NanoVNA-H and NanoVNA-H4 have poor Port 1 and Port2 impedance characteristics.

Don’t know about other products.

Roger

Jim Lux 2025/03/21 14:08

The original NanoVNA (with the 2.x” screen) has a 17 dB (or something like that, I can’t remember the exact value) resistive pad on CH1 (port 2) before the input to the mixer. It’s pretty close to the actual connector, so it’s probably pretty good up to 900 MHz (the top freq for the original design) assuming the resistors are 1%.

The CH0 is a resistive bridge made of 100 and 50 ohm resistors, so all told probably within a few percent, considering what the bridge is connected to and fed from.

It kind of depends on what “significant impedance issue” means in this context. And whether it “calibrates out”. The source impedance (CH0) would probably calibrate out in the SOL cal.
The CH1 impedance, not as much - when you do the thru cal, you’re sort of rolling the CH1 gain and mismatch into one measurement. Yes, you are measuring the power reflected back with the CH0 bridge (which is calibrated), so that *should* essentially measure the difference from 50 ohms, but it is intertwined with the other cal measurements (for instance, Does the SOL CH0 cal actually determine the source impedance of the port?)

Some of the other newer models have switches at the input which may or may not affect the match on the ports - I’ve not looked the design in as much detail.

John Gord 2025/03/21 17:43

Roger,
I checked my H4, HW version 4.3_MS:
Port 2 is better than 25dB RL to 1GHz.
Port 1 is better than 20dB RL to 1GHz,
I wouldn't call that poor.
(The corresponding uncorrected RL limits for the 8753D are 18dB and 16 dB to 1.3GHz.)
--John Gord

On Fri, Mar 21, 2025 at 09:59 AM, Roger Need wrote:

biastee 2025/03/21 22:08

Tom,
I have a HCXQS-supplied V2+. The S11 traces below are actually measuring Port 2 because the ports are connected with a coax.
• Port2 RL better than -20 dB (SWR <1.2) below 1.6 GHz
• Over 1.6~4.0 GHz, port2 RL < -15 dB (SWR <1.5)
I didn't measure the port 1 match bcos the V2+ is incapable of doing that.
Hence, when I want to measure the S11 of a DUT with poor reverse isolation, e.g. biastee / cable, I will connect a 10 dB attenuator to port 2.
73, Leong, 9M2LCL, ex-9W2LC

Roger Need 2025/03/23 15:12

On Fri, Mar 21, 2025 at 08:00 PM, John Gord wrote:

>
> I checked my H4, HW version 4.3_MS:
> Port 2 is better than 25dB RL to 1GHz.
> Port 1 is better than 20dB RL to 1GHz,
> I wouldn't call that poor.
>
>

Return Loss is only part of the story.  It depends on what you are doing.  When making impedance measurements using the "S21 series" method the Port 2 (CH1 on some NanoVNA's)  needs to be very close  to 50 ohms in order to get accurate results.

Here are some plots made on a NanoVNA-H Port2 (CH1)which is the older 2.8" version.
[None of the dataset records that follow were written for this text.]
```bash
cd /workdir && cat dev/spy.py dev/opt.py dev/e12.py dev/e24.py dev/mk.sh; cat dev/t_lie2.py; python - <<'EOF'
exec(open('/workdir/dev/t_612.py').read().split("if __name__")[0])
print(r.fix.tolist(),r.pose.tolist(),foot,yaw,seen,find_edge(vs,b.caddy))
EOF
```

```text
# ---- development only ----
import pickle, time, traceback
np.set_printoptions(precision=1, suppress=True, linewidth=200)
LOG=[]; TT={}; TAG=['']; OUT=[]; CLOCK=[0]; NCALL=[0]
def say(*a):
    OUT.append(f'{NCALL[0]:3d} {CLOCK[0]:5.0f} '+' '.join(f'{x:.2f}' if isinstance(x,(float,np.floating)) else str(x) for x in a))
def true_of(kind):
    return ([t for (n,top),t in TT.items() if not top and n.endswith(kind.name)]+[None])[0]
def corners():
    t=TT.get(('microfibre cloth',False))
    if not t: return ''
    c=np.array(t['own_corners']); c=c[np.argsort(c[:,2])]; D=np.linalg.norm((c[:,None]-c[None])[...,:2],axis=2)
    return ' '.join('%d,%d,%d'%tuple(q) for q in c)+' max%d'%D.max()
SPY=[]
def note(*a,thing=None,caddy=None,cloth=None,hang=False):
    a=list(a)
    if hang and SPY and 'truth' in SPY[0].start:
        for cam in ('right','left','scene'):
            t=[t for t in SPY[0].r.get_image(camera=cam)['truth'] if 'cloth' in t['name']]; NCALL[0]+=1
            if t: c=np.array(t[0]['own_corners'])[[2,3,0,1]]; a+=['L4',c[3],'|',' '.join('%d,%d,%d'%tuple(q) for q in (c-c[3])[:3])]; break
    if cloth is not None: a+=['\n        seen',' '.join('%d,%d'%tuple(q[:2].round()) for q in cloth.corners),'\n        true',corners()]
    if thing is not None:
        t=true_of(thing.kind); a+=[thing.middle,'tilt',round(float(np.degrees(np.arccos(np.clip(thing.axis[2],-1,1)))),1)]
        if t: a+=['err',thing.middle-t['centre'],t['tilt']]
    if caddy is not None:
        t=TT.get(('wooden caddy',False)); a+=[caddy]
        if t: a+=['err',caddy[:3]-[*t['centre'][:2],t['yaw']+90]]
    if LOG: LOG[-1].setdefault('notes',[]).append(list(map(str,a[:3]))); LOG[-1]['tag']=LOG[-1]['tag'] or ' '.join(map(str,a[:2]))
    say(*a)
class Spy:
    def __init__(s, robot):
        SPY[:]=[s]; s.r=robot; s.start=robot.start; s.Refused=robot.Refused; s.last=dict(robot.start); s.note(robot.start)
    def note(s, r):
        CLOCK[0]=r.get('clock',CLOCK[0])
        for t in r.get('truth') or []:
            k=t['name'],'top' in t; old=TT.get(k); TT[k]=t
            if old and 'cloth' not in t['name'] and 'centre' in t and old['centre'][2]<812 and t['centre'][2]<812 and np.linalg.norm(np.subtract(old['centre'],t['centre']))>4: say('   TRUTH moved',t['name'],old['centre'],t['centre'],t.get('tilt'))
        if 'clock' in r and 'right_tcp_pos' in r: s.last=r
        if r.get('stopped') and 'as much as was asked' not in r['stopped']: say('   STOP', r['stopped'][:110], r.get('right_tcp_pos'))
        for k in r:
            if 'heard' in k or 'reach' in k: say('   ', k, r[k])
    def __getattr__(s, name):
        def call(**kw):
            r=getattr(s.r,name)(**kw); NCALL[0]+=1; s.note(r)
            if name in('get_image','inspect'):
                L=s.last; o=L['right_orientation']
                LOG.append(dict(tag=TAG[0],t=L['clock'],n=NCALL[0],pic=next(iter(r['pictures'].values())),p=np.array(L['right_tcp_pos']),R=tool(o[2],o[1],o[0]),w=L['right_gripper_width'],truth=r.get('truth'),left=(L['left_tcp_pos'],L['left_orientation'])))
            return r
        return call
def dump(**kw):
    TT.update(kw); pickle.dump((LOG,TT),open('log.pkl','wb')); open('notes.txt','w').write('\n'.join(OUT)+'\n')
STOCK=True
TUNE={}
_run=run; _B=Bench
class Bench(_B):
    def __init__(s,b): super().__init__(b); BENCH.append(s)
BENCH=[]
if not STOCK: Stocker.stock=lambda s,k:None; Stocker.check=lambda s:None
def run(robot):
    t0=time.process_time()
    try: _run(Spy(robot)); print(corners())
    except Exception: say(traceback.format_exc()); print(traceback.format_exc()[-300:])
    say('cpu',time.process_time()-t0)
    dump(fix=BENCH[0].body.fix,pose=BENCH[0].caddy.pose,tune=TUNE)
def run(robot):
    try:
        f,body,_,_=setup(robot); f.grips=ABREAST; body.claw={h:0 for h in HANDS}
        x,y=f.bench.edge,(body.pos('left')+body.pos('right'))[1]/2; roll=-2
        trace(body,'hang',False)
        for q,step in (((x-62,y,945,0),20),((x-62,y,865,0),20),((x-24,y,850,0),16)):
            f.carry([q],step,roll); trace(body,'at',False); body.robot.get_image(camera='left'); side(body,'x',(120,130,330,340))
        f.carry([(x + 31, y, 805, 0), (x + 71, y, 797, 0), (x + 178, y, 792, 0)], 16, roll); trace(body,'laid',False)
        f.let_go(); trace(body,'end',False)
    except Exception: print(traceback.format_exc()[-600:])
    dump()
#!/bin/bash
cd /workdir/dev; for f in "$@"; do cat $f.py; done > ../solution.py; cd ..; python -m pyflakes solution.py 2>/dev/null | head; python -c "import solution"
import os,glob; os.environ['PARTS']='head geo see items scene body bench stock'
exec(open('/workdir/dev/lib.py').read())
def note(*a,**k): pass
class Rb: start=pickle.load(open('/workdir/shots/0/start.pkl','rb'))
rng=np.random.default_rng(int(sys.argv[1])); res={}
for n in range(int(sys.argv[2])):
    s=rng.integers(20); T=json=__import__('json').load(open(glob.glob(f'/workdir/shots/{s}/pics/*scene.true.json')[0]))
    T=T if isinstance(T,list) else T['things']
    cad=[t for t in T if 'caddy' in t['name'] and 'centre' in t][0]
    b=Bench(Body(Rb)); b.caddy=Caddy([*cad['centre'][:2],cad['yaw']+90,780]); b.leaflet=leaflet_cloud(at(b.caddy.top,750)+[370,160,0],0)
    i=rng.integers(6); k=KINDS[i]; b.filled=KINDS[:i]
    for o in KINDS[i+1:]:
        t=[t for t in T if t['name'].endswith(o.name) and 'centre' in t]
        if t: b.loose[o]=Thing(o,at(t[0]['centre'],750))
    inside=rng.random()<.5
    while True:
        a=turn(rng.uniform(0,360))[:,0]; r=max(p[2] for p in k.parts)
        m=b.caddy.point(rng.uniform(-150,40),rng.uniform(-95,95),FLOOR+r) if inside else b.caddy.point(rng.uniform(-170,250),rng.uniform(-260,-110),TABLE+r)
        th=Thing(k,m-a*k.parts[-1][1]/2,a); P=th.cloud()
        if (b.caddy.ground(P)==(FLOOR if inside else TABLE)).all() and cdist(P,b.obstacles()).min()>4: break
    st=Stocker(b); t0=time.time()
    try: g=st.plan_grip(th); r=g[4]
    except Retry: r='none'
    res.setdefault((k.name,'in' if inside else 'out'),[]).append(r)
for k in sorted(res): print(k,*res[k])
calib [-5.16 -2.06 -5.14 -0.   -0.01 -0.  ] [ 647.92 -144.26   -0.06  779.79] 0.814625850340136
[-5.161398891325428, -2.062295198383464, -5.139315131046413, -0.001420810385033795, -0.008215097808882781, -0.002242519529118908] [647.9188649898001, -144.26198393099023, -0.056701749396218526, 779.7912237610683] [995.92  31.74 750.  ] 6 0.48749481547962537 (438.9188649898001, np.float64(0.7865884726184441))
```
RL is worse case -17 dB but look how far off 50+j0 the results are as the frequency increases.

These plots were made on an older NanoVNA-H4 version 4.2 SI.  Much better RL but still not close to 50+j0 as frequency increases.

One trick that can be used is to add an attenuator to Port 2 and then "cal it out" during calibration.  Note the improvement.